Молодая женщина с трудом сдерживала слезы. Она уже жалела, что ей приходилось все отрицать. «Столько страданий, столько втайне пролитых слез! — думала она. — А почему? Из-за жестокости, эгоизма мужчин! Из-за Гильема, который меня бросил, из-за Филиппа Коста, который относится ко мне как к пустому месту, из-за папы, который думает лишь о своей чести и опасается скандала! Но Анри — это подарок небес, мое единственное сокровище, мой сын!»

— Да, на очень большие жертвы! — с вызовом добавила Анжелина. — Я так хотела стать преемницей мамы, быть достойной ее! Жерсанда, которую ты без всякой причины презираешь, пыталась отговорить меня заниматься этим ремеслом. Она была готова купить мне мастерскую по пошиву дамской одежды в Сен-Жироне. А ты, папа, впрочем, как и мадемуазель, принуждал меня выйти замуж за Филиппа Коста, блестящего медика, который мог бы обеспечить меня на всю оставшуюся жизнь. Но я сама выбрала свой путь, потому что я люблю это ремесло и горжусь тем, что спасаю матерей и даю возможность новорожденным дышать, открывать этот мир. Но это мне дорого стоило! Да, очень дорого!
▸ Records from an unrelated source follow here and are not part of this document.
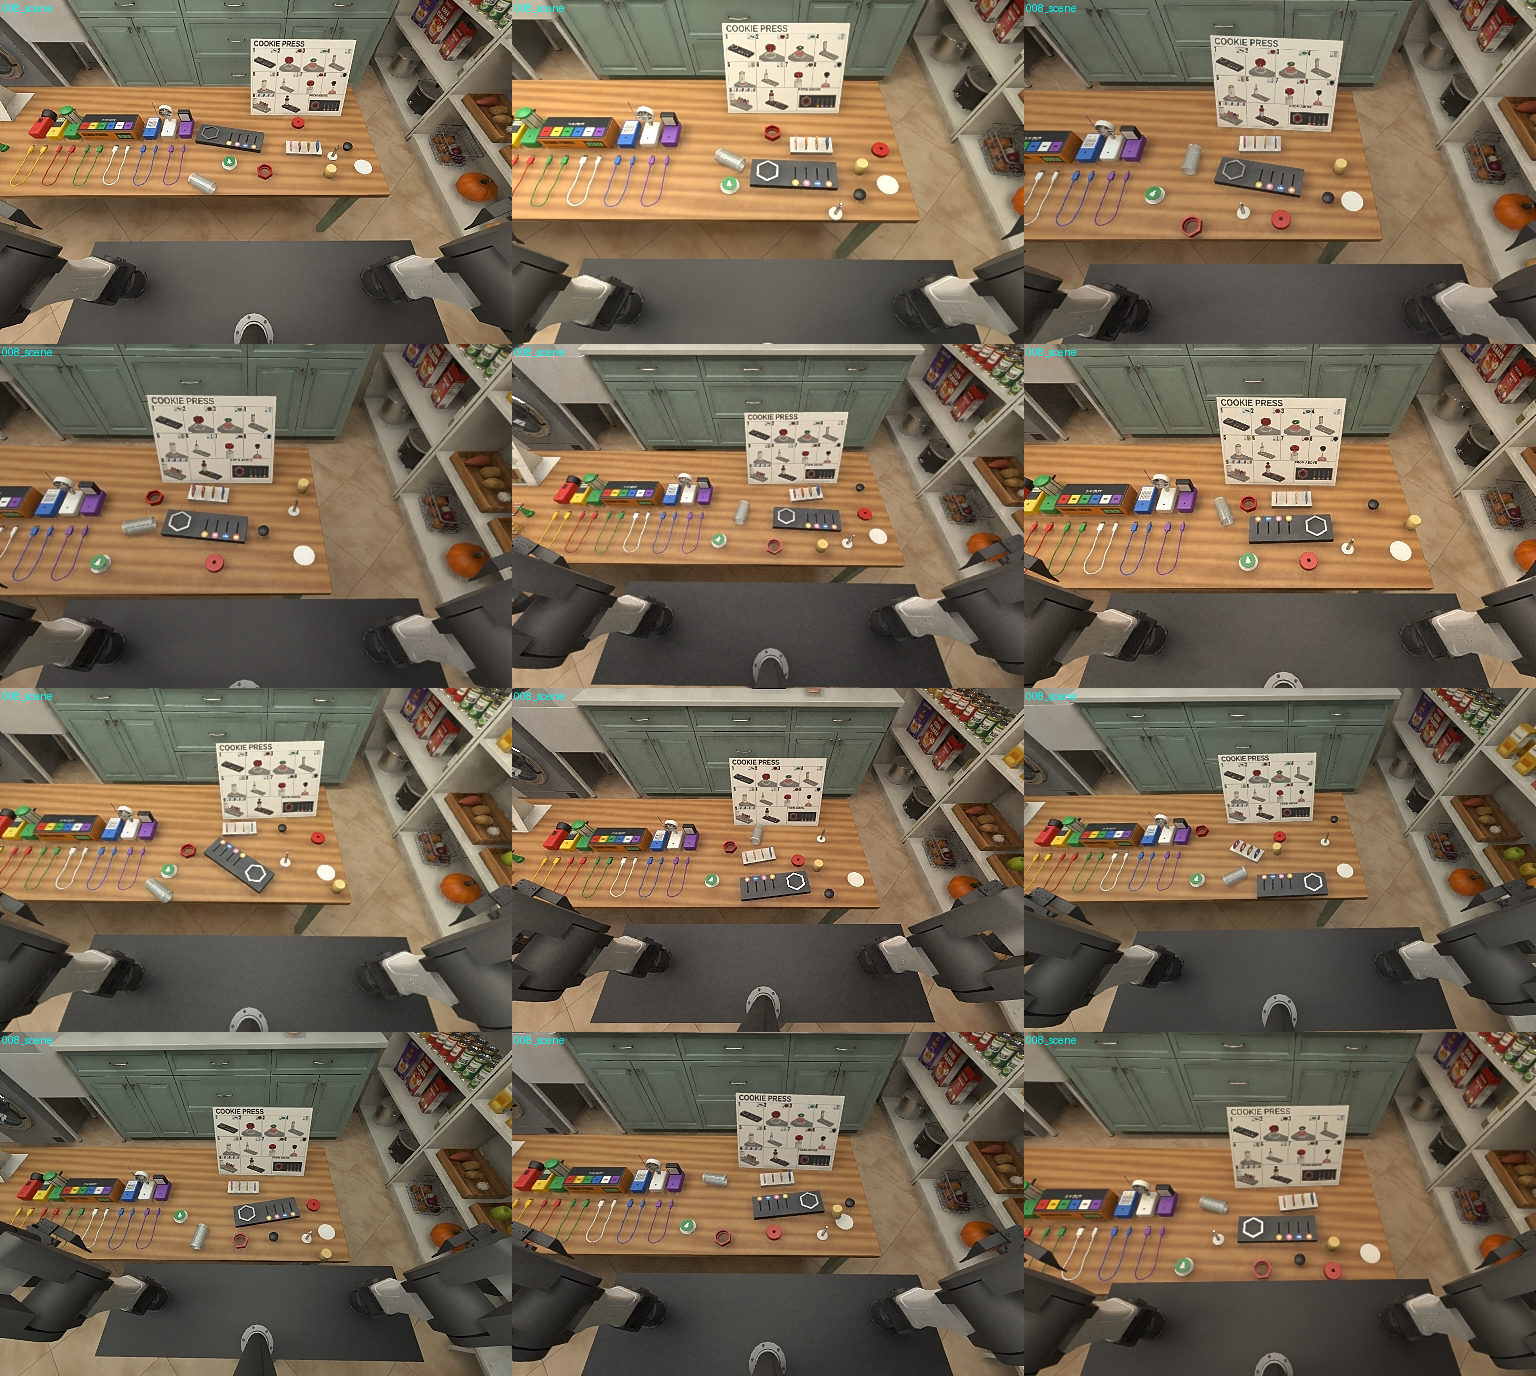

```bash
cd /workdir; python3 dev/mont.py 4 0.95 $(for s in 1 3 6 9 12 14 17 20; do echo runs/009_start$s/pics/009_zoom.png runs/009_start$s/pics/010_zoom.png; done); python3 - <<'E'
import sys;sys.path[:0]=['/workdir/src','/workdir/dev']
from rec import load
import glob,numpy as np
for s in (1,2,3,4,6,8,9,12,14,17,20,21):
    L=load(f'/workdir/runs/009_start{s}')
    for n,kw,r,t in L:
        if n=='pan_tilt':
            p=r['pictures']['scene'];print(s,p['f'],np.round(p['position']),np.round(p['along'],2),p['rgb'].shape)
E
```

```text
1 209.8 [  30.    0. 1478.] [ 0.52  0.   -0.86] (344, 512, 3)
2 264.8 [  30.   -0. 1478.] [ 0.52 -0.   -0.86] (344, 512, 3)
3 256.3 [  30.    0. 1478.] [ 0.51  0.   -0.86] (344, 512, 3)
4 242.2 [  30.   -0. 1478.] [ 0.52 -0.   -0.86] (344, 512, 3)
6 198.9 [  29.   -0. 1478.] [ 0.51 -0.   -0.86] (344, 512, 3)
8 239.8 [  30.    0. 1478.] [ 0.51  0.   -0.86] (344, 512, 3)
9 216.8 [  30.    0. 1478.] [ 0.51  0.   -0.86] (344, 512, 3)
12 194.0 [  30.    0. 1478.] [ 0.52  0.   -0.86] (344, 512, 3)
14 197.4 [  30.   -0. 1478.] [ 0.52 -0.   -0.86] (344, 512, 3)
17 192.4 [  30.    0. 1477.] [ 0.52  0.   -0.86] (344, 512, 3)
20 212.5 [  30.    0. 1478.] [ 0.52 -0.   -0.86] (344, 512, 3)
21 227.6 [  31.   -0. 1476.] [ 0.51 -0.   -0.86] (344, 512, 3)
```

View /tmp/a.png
— И что? — усмехнулся Огюстен. — Сейчас ты начнешь жаловаться на то, что провела год в Тулузе, получая стипендию? Кроме того, я оставил тебе дом на улице Мобек, где ты вольготно живешь со своей служанкой.

Жермена встала и достала из шкафа бутылку вина. Она была в отчаянии. Все происходило не так, как она рассчитывала. Анжелине надо было просто опровергнуть слухи, распространяемые кормилицей, и тогда все уладилось бы.

— Полно, муженек! — воскликнула Жермена. — Неужели ты будешь попрекать Анжелину этой глупой историей, тем, что она будто бы продала малыша Анри мадемуазель де Беснак? А я-то думала, что ты страдаешь из-за лжи, которую повсюду разносит эта негодная бабенка, кормилица.

— Все-таки я не слепой! — заявил сапожник. — Если бы моя дочь была беременной, я бы обязательно это заметил. В то время я жил вместе с ней.

— Бедный папа! — вздохнув, тихо произнесла Анжелина.

— Черт возьми! Как ты смеешь насмехаться надо мной? Это что еще за «бедный папа»?

— Ничего. Просто мне жаль, что ты такой суровый и такой слепой. Ладно, скажи честно, что бы ты сделал или сказал, если бы узнал, что три года назад я носила под сердцем ребенка? — взорвалась Анжелина. — Ты выкинул бы меня на улицу, изгнал из своего отцовского сердца и из стен родного дома! Так? Признайся!

— Да ты с ума сошла, дочь моя! — Удивленный Огюстен присмирел от такой вспышки гнева.

Он недоверчиво смотрел на дочь. Анжелина была бледной, даже губы ее побелели. Она учащенно дышала. Внезапно он испугался того, что прочел в ее великолепных фиолетовых глазах.